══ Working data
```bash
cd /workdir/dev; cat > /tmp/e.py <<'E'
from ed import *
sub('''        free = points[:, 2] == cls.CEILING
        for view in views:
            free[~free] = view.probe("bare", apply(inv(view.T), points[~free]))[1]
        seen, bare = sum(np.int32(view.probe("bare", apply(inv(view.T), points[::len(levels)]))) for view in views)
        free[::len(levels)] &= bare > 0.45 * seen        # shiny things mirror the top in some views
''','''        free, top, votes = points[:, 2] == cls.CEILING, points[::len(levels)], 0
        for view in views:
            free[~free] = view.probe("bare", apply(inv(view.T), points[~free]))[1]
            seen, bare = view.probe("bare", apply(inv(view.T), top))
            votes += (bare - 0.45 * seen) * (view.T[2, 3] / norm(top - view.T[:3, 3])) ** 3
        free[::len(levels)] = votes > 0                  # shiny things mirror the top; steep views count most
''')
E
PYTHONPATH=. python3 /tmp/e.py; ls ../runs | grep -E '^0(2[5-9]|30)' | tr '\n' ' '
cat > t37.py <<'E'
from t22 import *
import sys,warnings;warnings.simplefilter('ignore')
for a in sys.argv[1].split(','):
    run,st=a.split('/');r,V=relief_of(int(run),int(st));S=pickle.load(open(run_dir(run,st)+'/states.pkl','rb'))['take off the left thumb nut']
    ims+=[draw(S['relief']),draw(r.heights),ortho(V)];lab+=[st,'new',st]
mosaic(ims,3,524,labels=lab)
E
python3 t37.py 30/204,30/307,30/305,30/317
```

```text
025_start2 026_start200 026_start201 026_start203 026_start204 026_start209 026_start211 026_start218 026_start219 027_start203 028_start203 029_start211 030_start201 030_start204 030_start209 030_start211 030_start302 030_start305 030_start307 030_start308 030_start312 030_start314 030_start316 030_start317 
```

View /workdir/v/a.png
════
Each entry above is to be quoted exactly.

```bash
cd /workdir/dev; cat > /tmp/e.py <<'E'
from ed import *
sub('''        free = points[:, 2] == cls.CEILING
        for view in views:
            free[~free] = view.probe("bare", apply(inv(view.T), points[~free]))[1]
        seen, bare = sum(np.int32(view.probe("bare", apply(inv(view.T), points[::len(levels)]))) for view in views)
        free[::len(levels)] &= bare > 0.45 * seen        # shiny things mirror the top in some views
''','''        free, top, votes = points[:, 2] == cls.CEILING, points[::len(levels)], 0
        for view in views:
            free[~free] = view.probe("bare", apply(inv(view.T), points[~free]))[1]
            seen, bare = view.probe("bare", apply(inv(view.T), top))
            votes += (bare - 0.45 * seen) * (view.T[2, 3] / norm(top - view.T[:3, 3])) ** 3
        free[::len(levels)] = votes > 0                  # shiny things mirror the top; steep views count most
''')
E
PYTHONPATH=. python3 /tmp/e.py; ls ../runs | grep -E '^0(2[5-9]|30)' | tr '\n' ' '
cat > t37.py <<'E'
from t22 import *
import sys,warnings;warnings.simplefilter('ignore')
for a in sys.argv[1].split(','):
    run,st=a.split('/');r,V=relief_of(int(run),int(st));S=pickle.load(open(run_dir(run,st)+'/states.pkl','rb'))['take off the left thumb nut']
    ims+=[draw(S['relief']),draw(r.heights),ortho(V)];lab+=[st,'new',st]
mosaic(ims,3,524,labels=lab)
E
python3 t37.py 30/204,30/307,30/305,30/317
```

```text
025_start2 026_start200 026_start201 026_start203 026_start204 026_start209 026_start211 026_start218 026_start219 027_start203 028_start203 029_start211 030_start201 030_start204 030_start209 030_start211 030_start302 030_start305 030_start307 030_start308 030_start312 030_start314 030_start316 030_start317 
```

View /workdir/v/a.png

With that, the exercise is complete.